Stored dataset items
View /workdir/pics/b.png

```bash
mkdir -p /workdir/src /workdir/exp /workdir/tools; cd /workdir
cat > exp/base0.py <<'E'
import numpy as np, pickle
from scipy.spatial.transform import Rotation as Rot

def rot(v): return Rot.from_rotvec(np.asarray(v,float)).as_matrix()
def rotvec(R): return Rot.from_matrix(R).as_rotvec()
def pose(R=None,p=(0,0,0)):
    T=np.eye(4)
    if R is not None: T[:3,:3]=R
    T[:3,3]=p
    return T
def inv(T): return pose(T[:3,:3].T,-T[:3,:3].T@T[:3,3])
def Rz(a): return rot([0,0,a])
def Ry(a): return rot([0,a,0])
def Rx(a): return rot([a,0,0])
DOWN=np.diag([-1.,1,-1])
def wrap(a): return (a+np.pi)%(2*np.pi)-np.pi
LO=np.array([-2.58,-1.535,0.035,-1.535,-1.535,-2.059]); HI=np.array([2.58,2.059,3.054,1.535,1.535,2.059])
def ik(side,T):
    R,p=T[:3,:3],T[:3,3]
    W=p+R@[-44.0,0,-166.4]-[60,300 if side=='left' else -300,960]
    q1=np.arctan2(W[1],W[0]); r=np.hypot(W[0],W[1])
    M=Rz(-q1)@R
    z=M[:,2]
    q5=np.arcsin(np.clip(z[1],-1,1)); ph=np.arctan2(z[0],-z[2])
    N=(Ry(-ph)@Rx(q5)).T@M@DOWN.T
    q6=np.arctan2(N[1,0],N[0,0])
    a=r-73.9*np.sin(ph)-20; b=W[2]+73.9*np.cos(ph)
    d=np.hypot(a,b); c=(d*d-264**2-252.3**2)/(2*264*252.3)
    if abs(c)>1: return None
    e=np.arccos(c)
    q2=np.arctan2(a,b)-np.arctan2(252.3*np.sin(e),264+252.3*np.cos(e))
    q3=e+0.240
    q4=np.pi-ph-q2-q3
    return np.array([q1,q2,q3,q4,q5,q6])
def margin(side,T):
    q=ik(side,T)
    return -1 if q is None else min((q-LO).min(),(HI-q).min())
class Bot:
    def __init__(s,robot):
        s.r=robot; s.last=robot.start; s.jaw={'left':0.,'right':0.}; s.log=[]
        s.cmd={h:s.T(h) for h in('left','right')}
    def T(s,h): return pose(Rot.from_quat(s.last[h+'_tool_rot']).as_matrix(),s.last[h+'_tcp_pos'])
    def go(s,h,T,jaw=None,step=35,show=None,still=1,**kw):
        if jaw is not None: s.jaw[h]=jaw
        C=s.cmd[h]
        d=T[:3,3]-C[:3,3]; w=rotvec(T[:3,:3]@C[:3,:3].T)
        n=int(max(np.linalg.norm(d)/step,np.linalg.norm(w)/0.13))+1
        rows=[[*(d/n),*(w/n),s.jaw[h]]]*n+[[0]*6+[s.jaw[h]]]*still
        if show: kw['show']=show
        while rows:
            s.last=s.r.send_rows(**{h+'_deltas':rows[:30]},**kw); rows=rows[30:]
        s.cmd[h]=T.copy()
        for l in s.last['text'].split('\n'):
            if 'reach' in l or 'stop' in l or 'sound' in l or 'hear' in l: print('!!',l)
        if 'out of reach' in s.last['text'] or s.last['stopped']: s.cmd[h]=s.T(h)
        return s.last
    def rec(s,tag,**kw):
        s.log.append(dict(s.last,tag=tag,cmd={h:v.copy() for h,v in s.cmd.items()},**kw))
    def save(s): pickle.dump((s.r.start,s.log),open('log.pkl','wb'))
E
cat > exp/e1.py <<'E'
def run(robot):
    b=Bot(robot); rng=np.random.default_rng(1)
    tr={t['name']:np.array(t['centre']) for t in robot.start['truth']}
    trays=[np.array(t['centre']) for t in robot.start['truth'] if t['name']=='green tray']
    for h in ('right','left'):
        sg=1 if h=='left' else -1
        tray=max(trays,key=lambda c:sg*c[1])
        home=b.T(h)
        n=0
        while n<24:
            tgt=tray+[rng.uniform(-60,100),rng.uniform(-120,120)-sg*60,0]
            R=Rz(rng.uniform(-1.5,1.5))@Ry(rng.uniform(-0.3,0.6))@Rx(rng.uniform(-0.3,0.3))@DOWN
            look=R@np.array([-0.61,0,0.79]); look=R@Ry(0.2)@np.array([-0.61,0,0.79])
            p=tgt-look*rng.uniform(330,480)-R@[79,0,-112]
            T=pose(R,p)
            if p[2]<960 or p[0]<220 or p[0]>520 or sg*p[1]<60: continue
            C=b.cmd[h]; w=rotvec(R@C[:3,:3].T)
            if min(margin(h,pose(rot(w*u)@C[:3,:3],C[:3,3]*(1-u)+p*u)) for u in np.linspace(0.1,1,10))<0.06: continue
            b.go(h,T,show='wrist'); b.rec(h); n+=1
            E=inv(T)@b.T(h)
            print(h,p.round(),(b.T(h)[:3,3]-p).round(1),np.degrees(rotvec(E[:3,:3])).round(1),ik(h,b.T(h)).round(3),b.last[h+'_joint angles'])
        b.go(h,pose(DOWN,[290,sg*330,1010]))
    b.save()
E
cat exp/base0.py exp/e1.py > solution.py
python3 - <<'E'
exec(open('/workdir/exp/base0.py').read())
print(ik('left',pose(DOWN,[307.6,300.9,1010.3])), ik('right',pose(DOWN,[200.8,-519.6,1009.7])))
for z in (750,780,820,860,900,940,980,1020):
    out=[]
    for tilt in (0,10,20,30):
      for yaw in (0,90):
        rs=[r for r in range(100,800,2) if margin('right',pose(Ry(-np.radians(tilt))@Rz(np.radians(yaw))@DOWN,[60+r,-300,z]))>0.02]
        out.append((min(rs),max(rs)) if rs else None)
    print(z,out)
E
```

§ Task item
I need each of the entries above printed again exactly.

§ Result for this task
View /workdir/pics/b.png

```bash
mkdir -p /workdir/src /workdir/exp /workdir/tools; cd /workdir
cat > exp/base0.py <<'E'
import numpy as np, pickle
from scipy.spatial.transform import Rotation as Rot

def rot(v): return Rot.from_rotvec(np.asarray(v,float)).as_matrix()
def rotvec(R): return Rot.from_matrix(R).as_rotvec()
def pose(R=None,p=(0,0,0)):
    T=np.eye(4)
    if R is not None: T[:3,:3]=R
    T[:3,3]=p
    return T
def inv(T): return pose(T[:3,:3].T,-T[:3,:3].T@T[:3,3])
def Rz(a): return rot([0,0,a])
def Ry(a): return rot([0,a,0])
def Rx(a): return rot([a,0,0])
DOWN=np.diag([-1.,1,-1])
def wrap(a): return (a+np.pi)%(2*np.pi)-np.pi
LO=np.array([-2.58,-1.535,0.035,-1.535,-1.535,-2.059]); HI=np.array([2.58,2.059,3.054,1.535,1.535,2.059])
def ik(side,T):
    R,p=T[:3,:3],T[:3,3]
    W=p+R@[-44.0,0,-166.4]-[60,300 if side=='left' else -300,960]
    q1=np.arctan2(W[1],W[0]); r=np.hypot(W[0],W[1])
    M=Rz(-q1)@R
    z=M[:,2]
    q5=np.arcsin(np.clip(z[1],-1,1)); ph=np.arctan2(z[0],-z[2])
    N=(Ry(-ph)@Rx(q5)).T@M@DOWN.T
    q6=np.arctan2(N[1,0],N[0,0])
    a=r-73.9*np.sin(ph)-20; b=W[2]+73.9*np.cos(ph)
    d=np.hypot(a,b); c=(d*d-264**2-252.3**2)/(2*264*252.3)
    if abs(c)>1: return None
    e=np.arccos(c)
    q2=np.arctan2(a,b)-np.arctan2(252.3*np.sin(e),264+252.3*np.cos(e))
    q3=e+0.240
    q4=np.pi-ph-q2-q3
    return np.array([q1,q2,q3,q4,q5,q6])
def margin(side,T):
    q=ik(side,T)
    return -1 if q is None else min((q-LO).min(),(HI-q).min())
class Bot:
    def __init__(s,robot):
        s.r=robot; s.last=robot.start; s.jaw={'left':0.,'right':0.}; s.log=[]
        s.cmd={h:s.T(h) for h in('left','right')}
    def T(s,h): return pose(Rot.from_quat(s.last[h+'_tool_rot']).as_matrix(),s.last[h+'_tcp_pos'])
    def go(s,h,T,jaw=None,step=35,show=None,still=1,**kw):
        if jaw is not None: s.jaw[h]=jaw
        C=s.cmd[h]
        d=T[:3,3]-C[:3,3]; w=rotvec(T[:3,:3]@C[:3,:3].T)
        n=int(max(np.linalg.norm(d)/step,np.linalg.norm(w)/0.13))+1
        rows=[[*(d/n),*(w/n),s.jaw[h]]]*n+[[0]*6+[s.jaw[h]]]*still
        if show: kw['show']=show
        while rows:
            s.last=s.r.send_rows(**{h+'_deltas':rows[:30]},**kw); rows=rows[30:]
        s.cmd[h]=T.copy()
        for l in s.last['text'].split('\n'):
            if 'reach' in l or 'stop' in l or 'sound' in l or 'hear' in l: print('!!',l)
        if 'out of reach' in s.last['text'] or s.last['stopped']: s.cmd[h]=s.T(h)
        return s.last
    def rec(s,tag,**kw):
        s.log.append(dict(s.last,tag=tag,cmd={h:v.copy() for h,v in s.cmd.items()},**kw))
    def save(s): pickle.dump((s.r.start,s.log),open('log.pkl','wb'))
E
cat > exp/e1.py <<'E'
def run(robot):
    b=Bot(robot); rng=np.random.default_rng(1)
    tr={t['name']:np.array(t['centre']) for t in robot.start['truth']}
    trays=[np.array(t['centre']) for t in robot.start['truth'] if t['name']=='green tray']
    for h in ('right','left'):
        sg=1 if h=='left' else -1
        tray=max(trays,key=lambda c:sg*c[1])
        home=b.T(h)
        n=0
        while n<24:
            tgt=tray+[rng.uniform(-60,100),rng.uniform(-120,120)-sg*60,0]
            R=Rz(rng.uniform(-1.5,1.5))@Ry(rng.uniform(-0.3,0.6))@Rx(rng.uniform(-0.3,0.3))@DOWN
            look=R@np.array([-0.61,0,0.79]); look=R@Ry(0.2)@np.array([-0.61,0,0.79])
            p=tgt-look*rng.uniform(330,480)-R@[79,0,-112]
            T=pose(R,p)
            if p[2]<960 or p[0]<220 or p[0]>520 or sg*p[1]<60: continue
            C=b.cmd[h]; w=rotvec(R@C[:3,:3].T)
            if min(margin(h,pose(rot(w*u)@C[:3,:3],C[:3,3]*(1-u)+p*u)) for u in np.linspace(0.1,1,10))<0.06: continue
            b.go(h,T,show='wrist'); b.rec(h); n+=1
            E=inv(T)@b.T(h)
            print(h,p.round(),(b.T(h)[:3,3]-p).round(1),np.degrees(rotvec(E[:3,:3])).round(1),ik(h,b.T(h)).round(3),b.last[h+'_joint angles'])
        b.go(h,pose(DOWN,[290,sg*330,1010]))
    b.save()
E
cat exp/base0.py exp/e1.py > solution.py
python3 - <<'E'
exec(open('/workdir/exp/base0.py').read())
print(ik('left',pose(DOWN,[307.6,300.9,1010.3])), ik('right',pose(DOWN,[200.8,-519.6,1009.7])))
for z in (750,780,820,860,900,940,980,1020):
    out=[]
    for tilt in (0,10,20,30):
      for yaw in (0,90):
        rs=[r for r in range(100,800,2) if margin('right',pose(Ry(-np.radians(tilt))@Rz(np.radians(yaw))@DOWN,[60+r,-300,z]))>0.02]
        out.append((min(rs),max(rs)) if rs else None)
    print(z,out)
E
```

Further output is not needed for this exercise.